試食会開催にあたっては、人数分の弁当をきちんと準備できるか不安もありましたが、開始時間に間に合うよう無事完成させることができ、「おいしい」という感想までいただけて大変うれしく思います。自分が作った料理を提供するという貴重な経験ができましたし、人とのつながりの大切さや地域社会への貢献のやりがいを再認識する非常に良い機会になりました。
今後は、今回の講評でいただいたご意見をもとにレシピを改良し、よりクオリティーの高いお弁当を本陣岩波家で披露できるよう、努力を続けていきたいと思います。
(生活科学部食生活科学科食物科学専攻4年 小澤友唯さん、山崎結花さん)
生活科学部食生活科学科 佐藤幸子教授のコメント

今回の試食会は、学生にとって非常に貴重な経験となりました。食文化継承の意義を学んだのはもちろんのこと、自分が作った料理を提供し講評をいただくという体験を通して、食に関する意識をさらに深めることになりました。
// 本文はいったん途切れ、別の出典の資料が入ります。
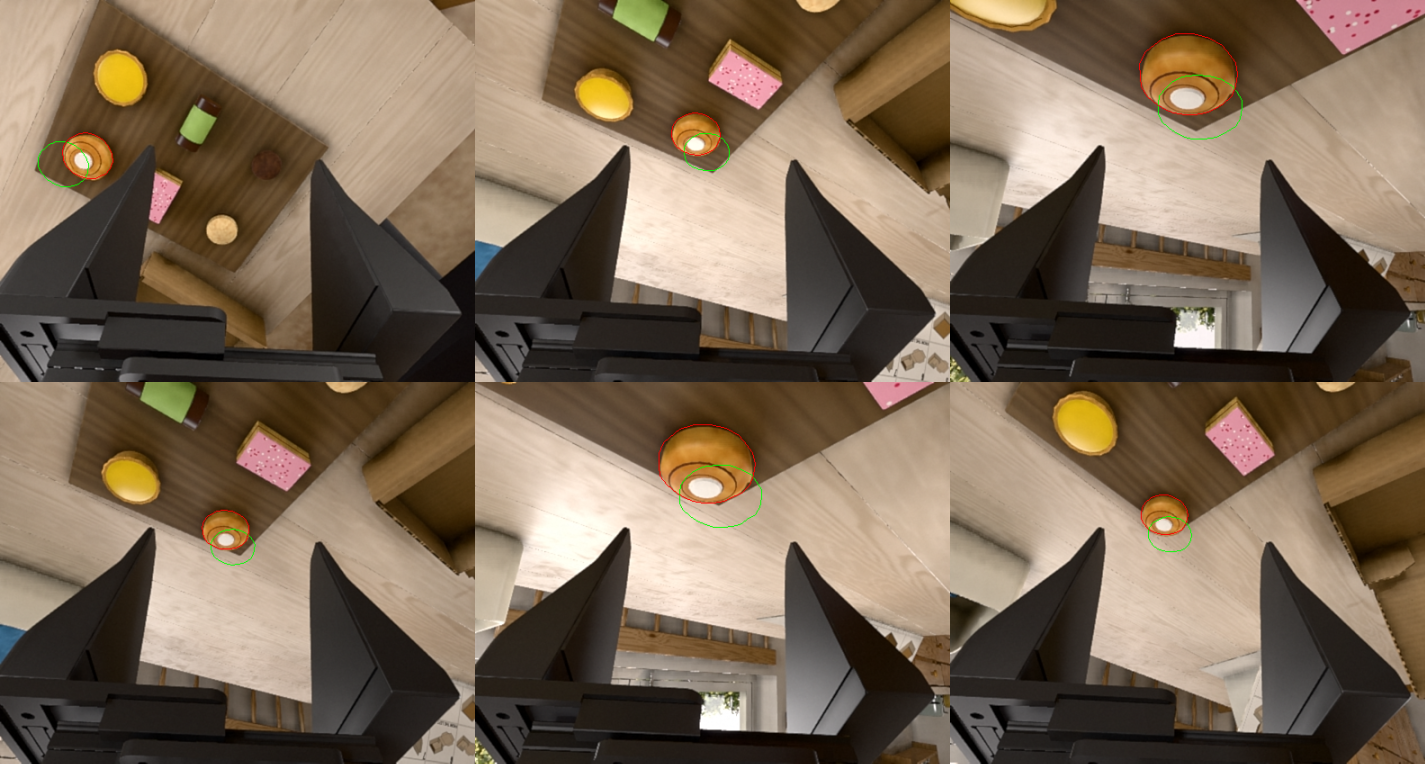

現代にはさまざまな調味料や加工食品がありますが、今回は料理の「さしすせそ」といわれる「砂糖、塩、酢、しょうゆ、みそ」のみを使って味付けしています。学生たちは食材本来の味や、それを生かすことの難しさ、おいしさの本質について深く考える機会を得ました。「甘い、酸っぱい、塩からい、苦い、旨(うま)い」という味と「赤、青(緑)、黄、白、黒(紫)」という色を料理に盛り込む「五味五色」という概念が、実はサイエンスに裏付けされたものであることも肌で実感。冷蔵技術がなかった時代に、いかに食材を保存し、おいしく食べるかという先人の知恵に触れることで、現代の食文化が歴史の上に成り立っていることも再認識したはずです。
一方、今回のプロジェクトは、地域社会との連携による教育的効果も生み出しました。ゼミ生たちは下諏訪町に足を運び現地の文化や暮らしに触れ、地域の課題を理解した上で、このプロジェクトに挑みました。地域の人たちから期待を寄せられ、自分たちの活動が喜ばれるという経験を通して、大きな自信を育んだと思います。
昨年度、初めて本陣岩波家で古い献立書の料理の再現に挑んで以降、この一連の取り組みには内外から大きな反響をいただいています。そのおかげで、今年度は「下諏訪宿本陣 EDO BENTO」の商品化フェーズに突入しました。今後は、この「下諏訪宿本陣 EDO BENTO」が地域の観光資源として定着し、地域創生に貢献するものとなるよう、引き続き学生たちを支援してまいります。